坂越の大西家の足跡が1812年が最後の寄港となっていた事は事前に教え て頂いていまし た。こうした事から新たな資料に期待していたのですが、廻船問屋五十嵐家に残っていた野辺地久星客船帳に大西家の入港記録があるだけで坂越の新たな資料は残されていませんでした。瀬戸内では竹原の塩の取引の古文書が沢山残され展示さていました。
  ネット上の「文化分解」のサイトには、奥籐家は年2回、塩を積み込み瀬戸内海から日本海を北上し陸奥湾内の野辺地や田名部で材木を、酒田で米を積み、大阪へ運んでいたとの記述があります。しかしこれを示す根拠となる文献はここにもありませんでした。
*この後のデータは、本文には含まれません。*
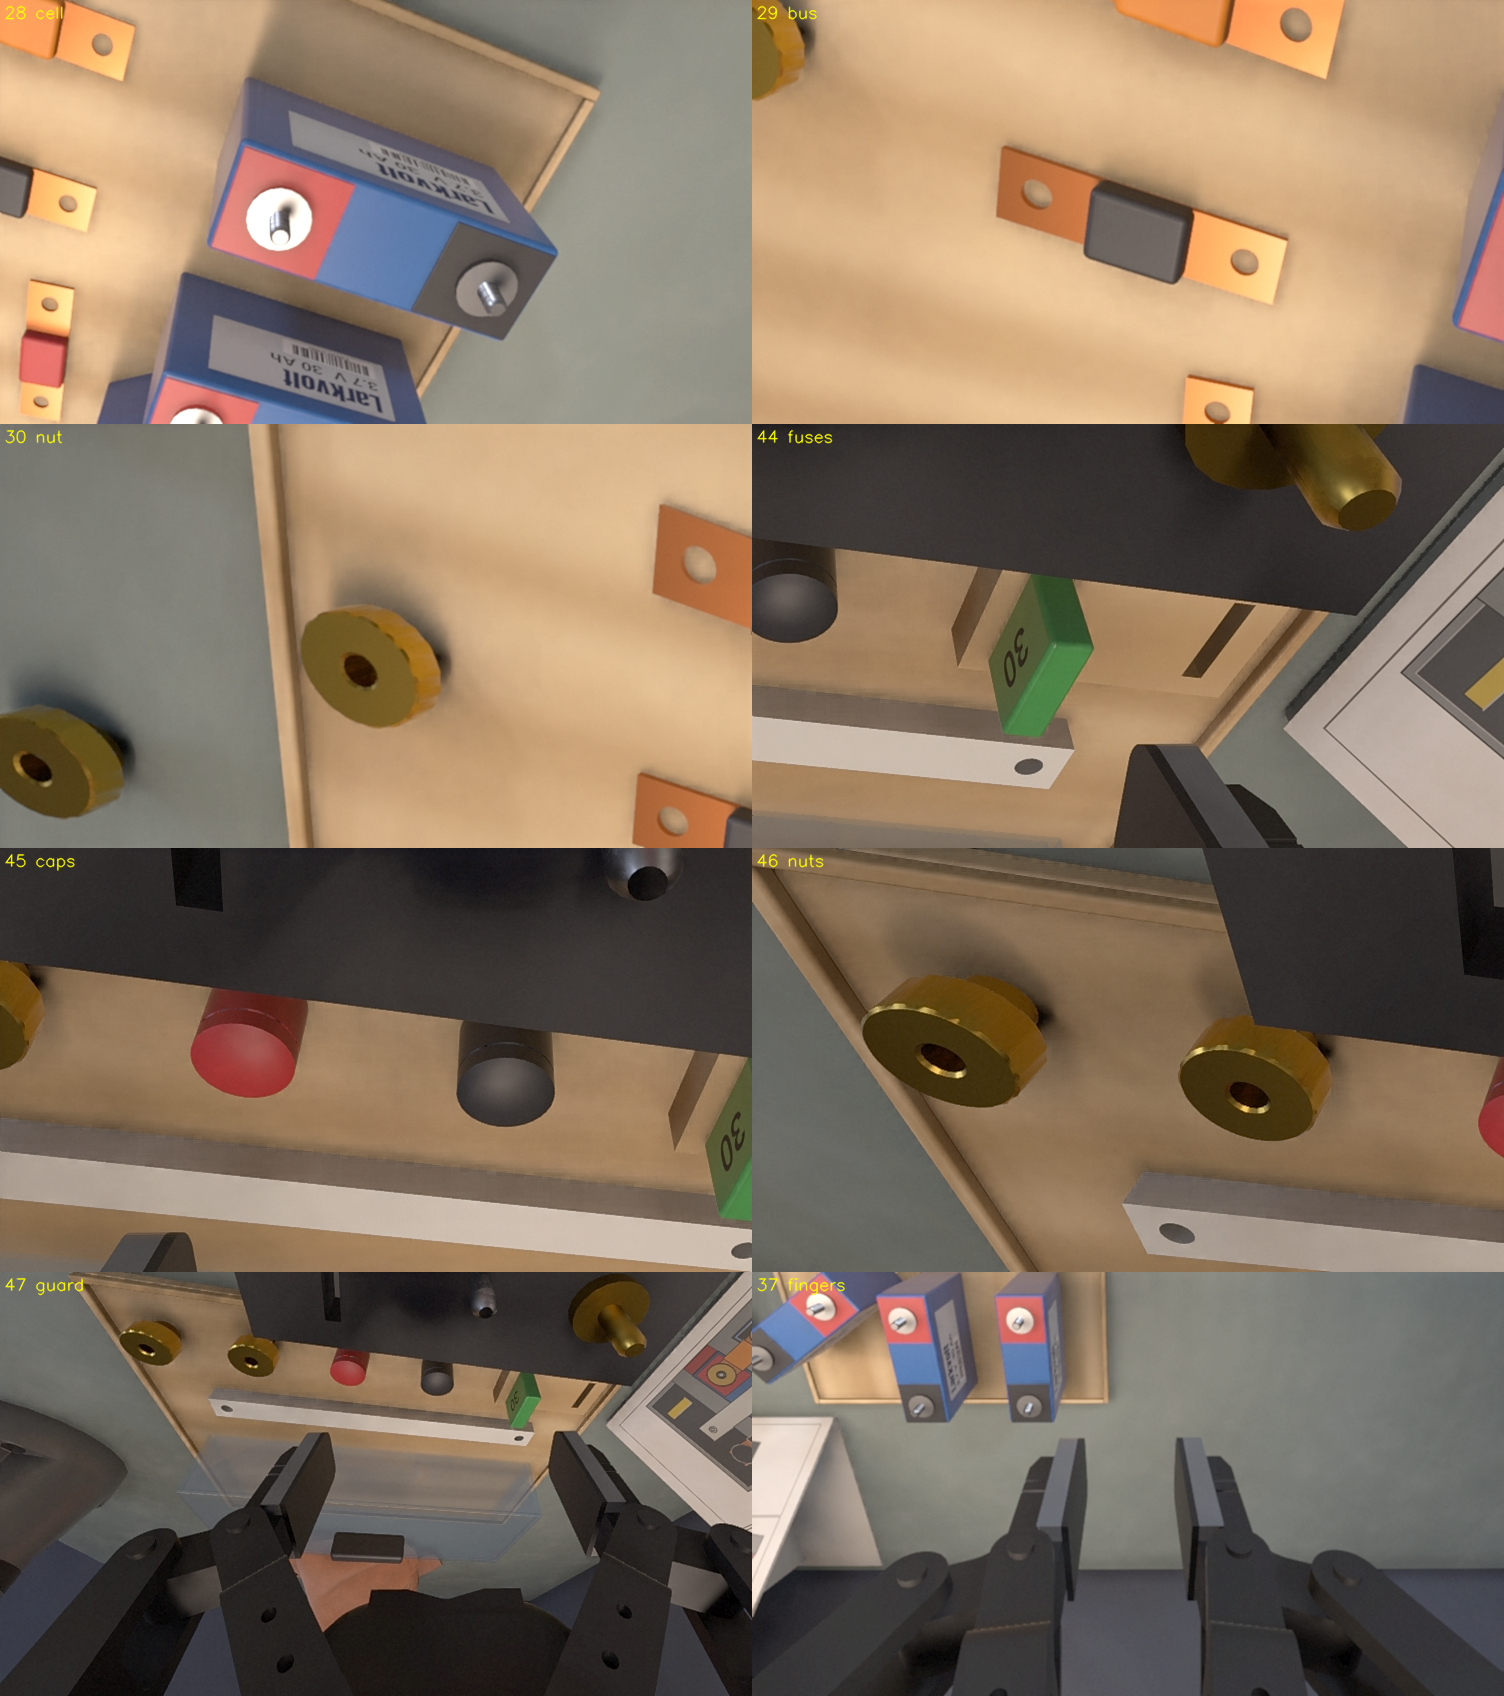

 また、北前船とともに上方から入ってきた食文化や祭りは、長い月日をかけて青森の地に根付き、今では上方では忘れさられているようなモノコトが、本州最北端の青森に残っているという現象 があるのがわかりました。
その1つに、下北地方の「べご餅」があり、このべこ餅は北前船によってもたらされた砂糖と伝統的な和菓子の製法で作られたといわれ、これが北前船で北海道にも伝わっている。当時は白黒だったようでしたが、地元のお母さんたちが互いにスキルアップを重ねることで進化をとげて残り今に至っているようです。このべご餅は青森駅の売店であったものかもしれませんが確認ができません。

 もう一つは青森県には20程のねぶた祭があり、この起源は諸説あるようで、どれも伝承の域を出ないようです。どれが正しいかという論議より、どれも正しいと理解するのがよさそうです。その中には京都祇園の流れをくんだといわれている祭りもあり、これは北前船が運んだのは明ら かです。また北前船が活躍する以前から近江商人の存在があり、近江商人の発祥の地である滋賀県高島市には現在でも田名部祭りに類似した山車祭が存在する事から、田名部に伝えられたものと考えられているようです。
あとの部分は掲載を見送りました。